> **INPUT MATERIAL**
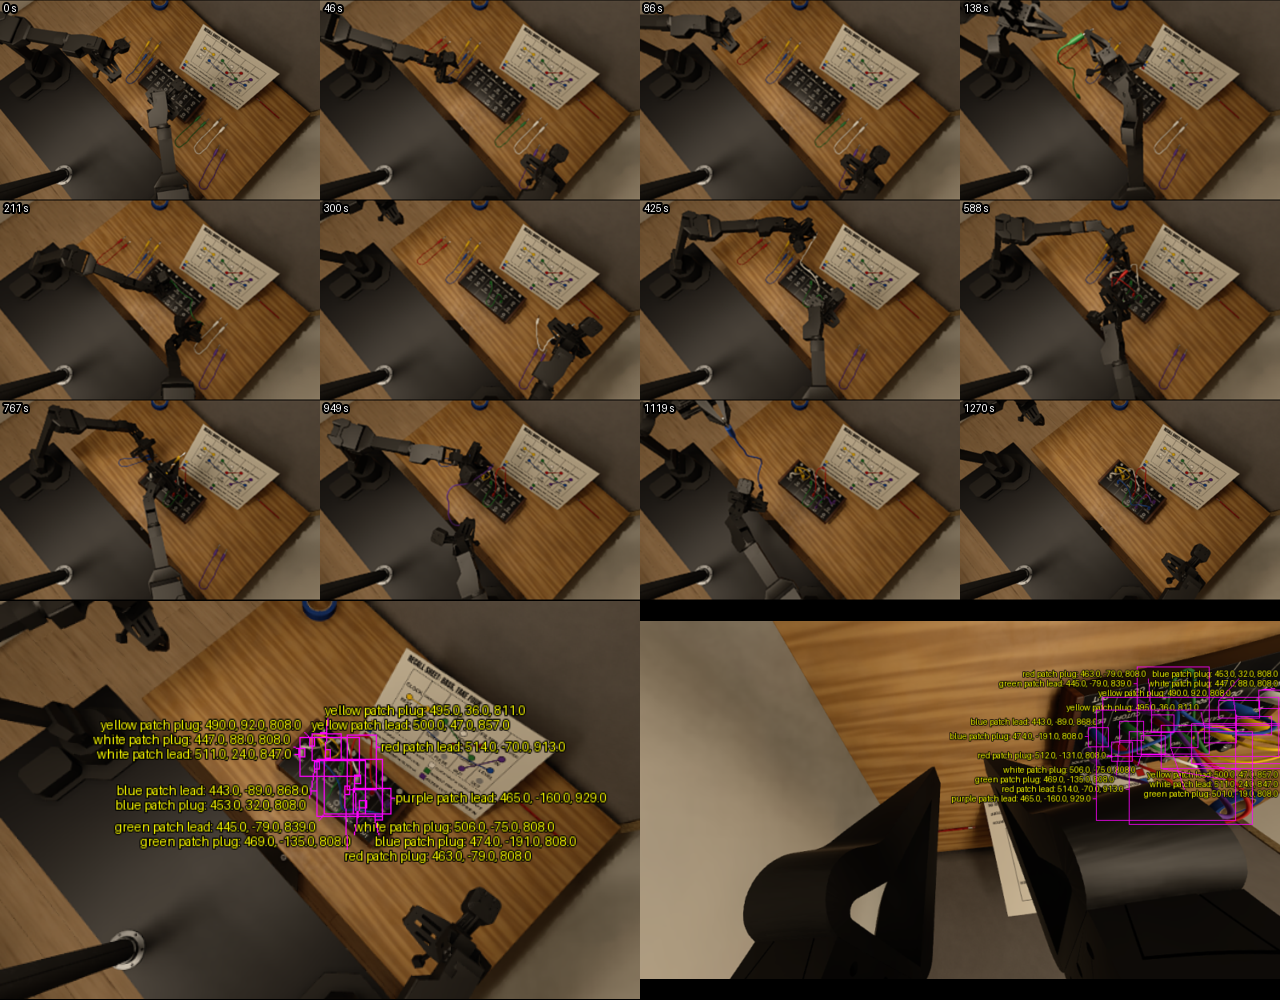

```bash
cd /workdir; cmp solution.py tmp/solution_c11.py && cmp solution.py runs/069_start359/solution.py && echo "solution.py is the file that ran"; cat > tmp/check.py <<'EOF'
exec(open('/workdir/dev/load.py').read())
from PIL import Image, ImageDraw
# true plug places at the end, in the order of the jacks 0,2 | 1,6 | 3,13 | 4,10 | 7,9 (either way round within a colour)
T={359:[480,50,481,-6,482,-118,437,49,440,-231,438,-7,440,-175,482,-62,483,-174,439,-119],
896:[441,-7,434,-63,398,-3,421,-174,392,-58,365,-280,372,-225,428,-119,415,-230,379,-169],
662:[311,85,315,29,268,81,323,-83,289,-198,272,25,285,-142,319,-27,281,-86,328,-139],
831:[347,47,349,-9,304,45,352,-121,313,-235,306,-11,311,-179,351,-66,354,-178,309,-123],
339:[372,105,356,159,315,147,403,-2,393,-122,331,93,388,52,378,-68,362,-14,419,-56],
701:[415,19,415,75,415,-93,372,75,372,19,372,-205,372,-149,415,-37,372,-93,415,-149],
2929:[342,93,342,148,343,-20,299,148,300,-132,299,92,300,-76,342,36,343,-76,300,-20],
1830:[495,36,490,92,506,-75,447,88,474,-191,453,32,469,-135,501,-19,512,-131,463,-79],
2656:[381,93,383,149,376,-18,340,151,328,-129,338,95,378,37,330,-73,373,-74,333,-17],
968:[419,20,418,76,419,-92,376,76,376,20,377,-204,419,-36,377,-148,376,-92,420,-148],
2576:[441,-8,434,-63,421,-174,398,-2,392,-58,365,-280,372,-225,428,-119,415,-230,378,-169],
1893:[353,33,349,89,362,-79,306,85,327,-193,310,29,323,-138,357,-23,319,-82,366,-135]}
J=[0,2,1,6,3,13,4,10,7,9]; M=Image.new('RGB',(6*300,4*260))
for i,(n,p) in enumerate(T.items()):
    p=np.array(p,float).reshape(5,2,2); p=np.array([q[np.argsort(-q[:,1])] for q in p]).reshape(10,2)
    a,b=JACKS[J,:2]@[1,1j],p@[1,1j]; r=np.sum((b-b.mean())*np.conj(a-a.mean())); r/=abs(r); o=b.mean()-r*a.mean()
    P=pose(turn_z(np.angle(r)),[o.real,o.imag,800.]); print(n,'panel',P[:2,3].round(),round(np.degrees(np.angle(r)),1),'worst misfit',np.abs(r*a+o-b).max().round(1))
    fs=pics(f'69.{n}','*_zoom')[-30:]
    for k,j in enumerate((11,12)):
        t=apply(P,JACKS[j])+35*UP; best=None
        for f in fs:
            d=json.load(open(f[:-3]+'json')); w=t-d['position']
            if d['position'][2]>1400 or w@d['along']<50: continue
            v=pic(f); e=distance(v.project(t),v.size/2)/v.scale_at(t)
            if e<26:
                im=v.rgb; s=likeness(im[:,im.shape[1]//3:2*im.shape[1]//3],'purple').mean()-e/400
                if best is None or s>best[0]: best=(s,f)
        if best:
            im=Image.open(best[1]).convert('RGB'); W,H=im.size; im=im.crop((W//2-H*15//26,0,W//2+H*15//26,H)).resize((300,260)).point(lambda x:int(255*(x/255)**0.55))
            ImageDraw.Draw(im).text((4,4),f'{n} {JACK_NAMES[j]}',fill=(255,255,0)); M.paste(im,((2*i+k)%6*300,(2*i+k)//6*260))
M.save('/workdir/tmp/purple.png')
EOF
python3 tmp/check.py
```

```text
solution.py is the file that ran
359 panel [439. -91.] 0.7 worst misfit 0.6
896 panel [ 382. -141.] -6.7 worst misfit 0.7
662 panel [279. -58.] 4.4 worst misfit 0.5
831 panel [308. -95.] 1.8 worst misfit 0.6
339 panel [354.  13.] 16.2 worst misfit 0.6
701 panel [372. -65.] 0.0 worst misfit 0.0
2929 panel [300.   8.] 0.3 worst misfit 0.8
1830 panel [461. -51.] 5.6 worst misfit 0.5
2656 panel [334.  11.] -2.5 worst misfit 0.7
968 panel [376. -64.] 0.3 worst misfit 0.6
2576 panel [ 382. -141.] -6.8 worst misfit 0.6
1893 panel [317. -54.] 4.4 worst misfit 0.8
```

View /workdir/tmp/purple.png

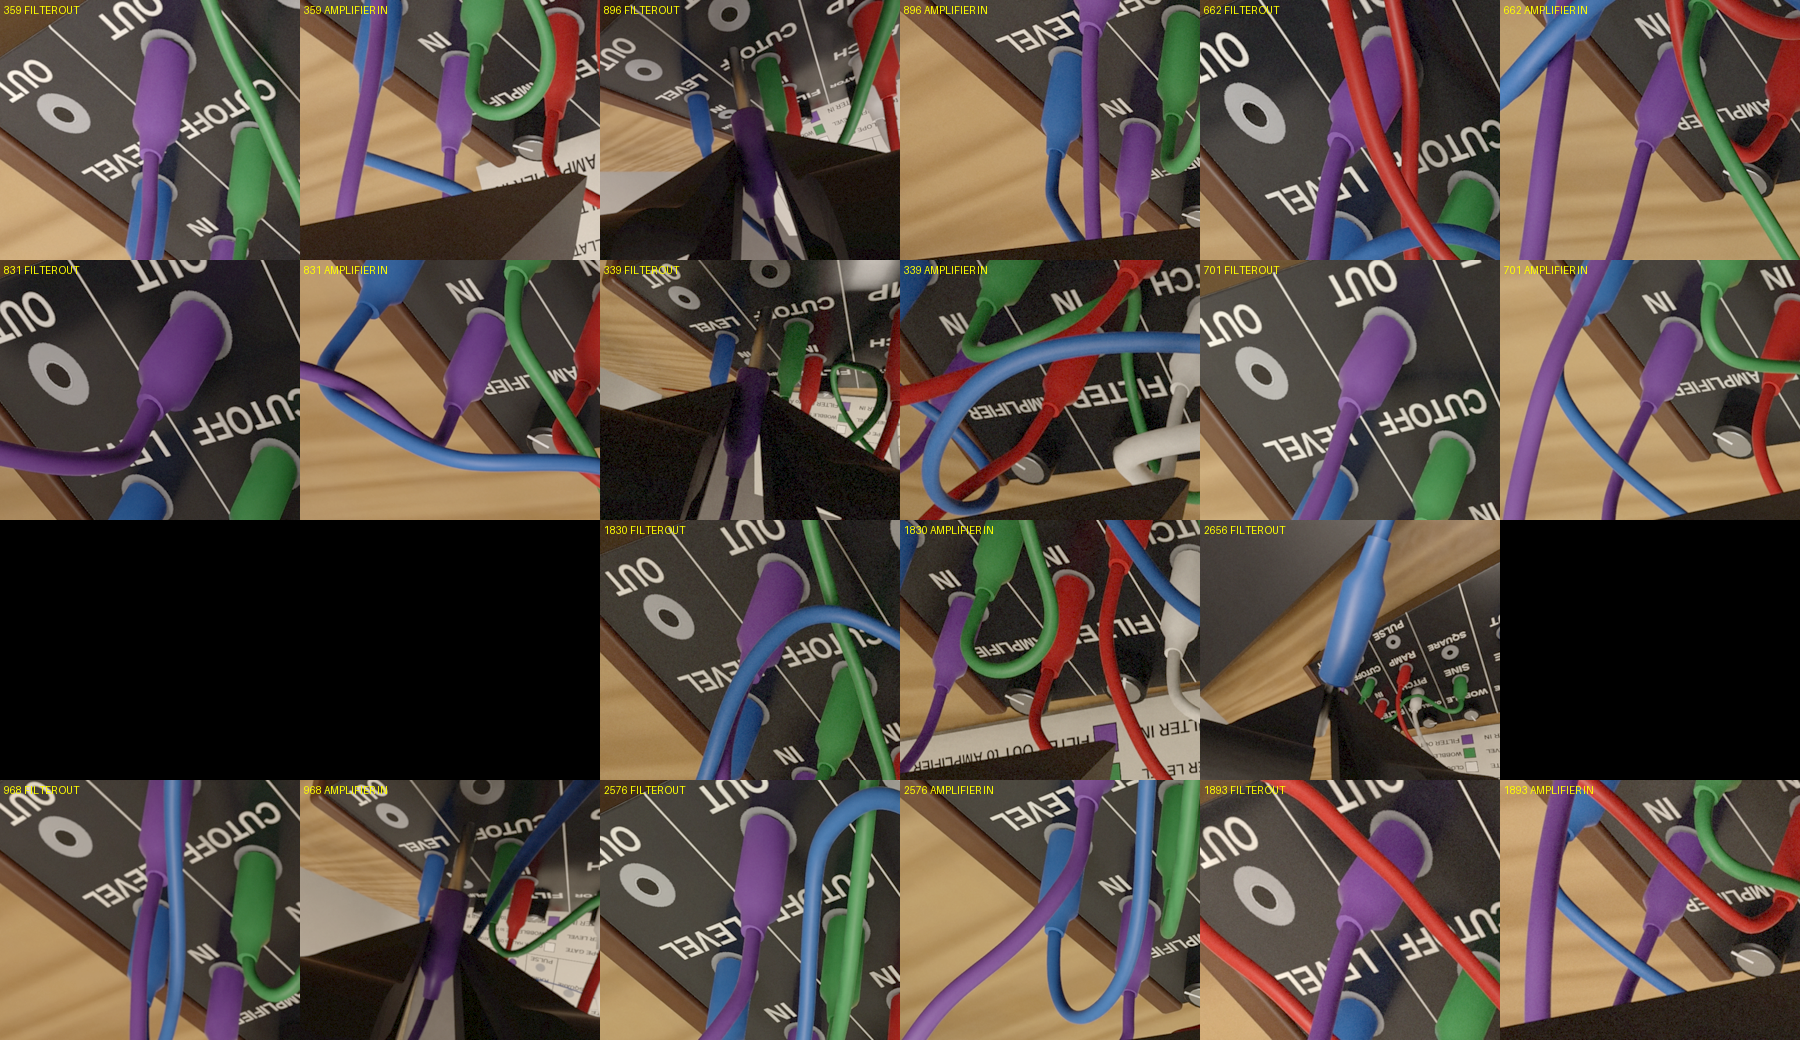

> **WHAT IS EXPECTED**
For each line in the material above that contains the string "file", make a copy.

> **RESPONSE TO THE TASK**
cd /workdir; cmp solution.py tmp/solution_c11.py && cmp solution.py runs/069_start359/solution.py && echo "solution.py is the file that ran"; cat > tmp/check.py <<'EOF'
solution.py is the file that ran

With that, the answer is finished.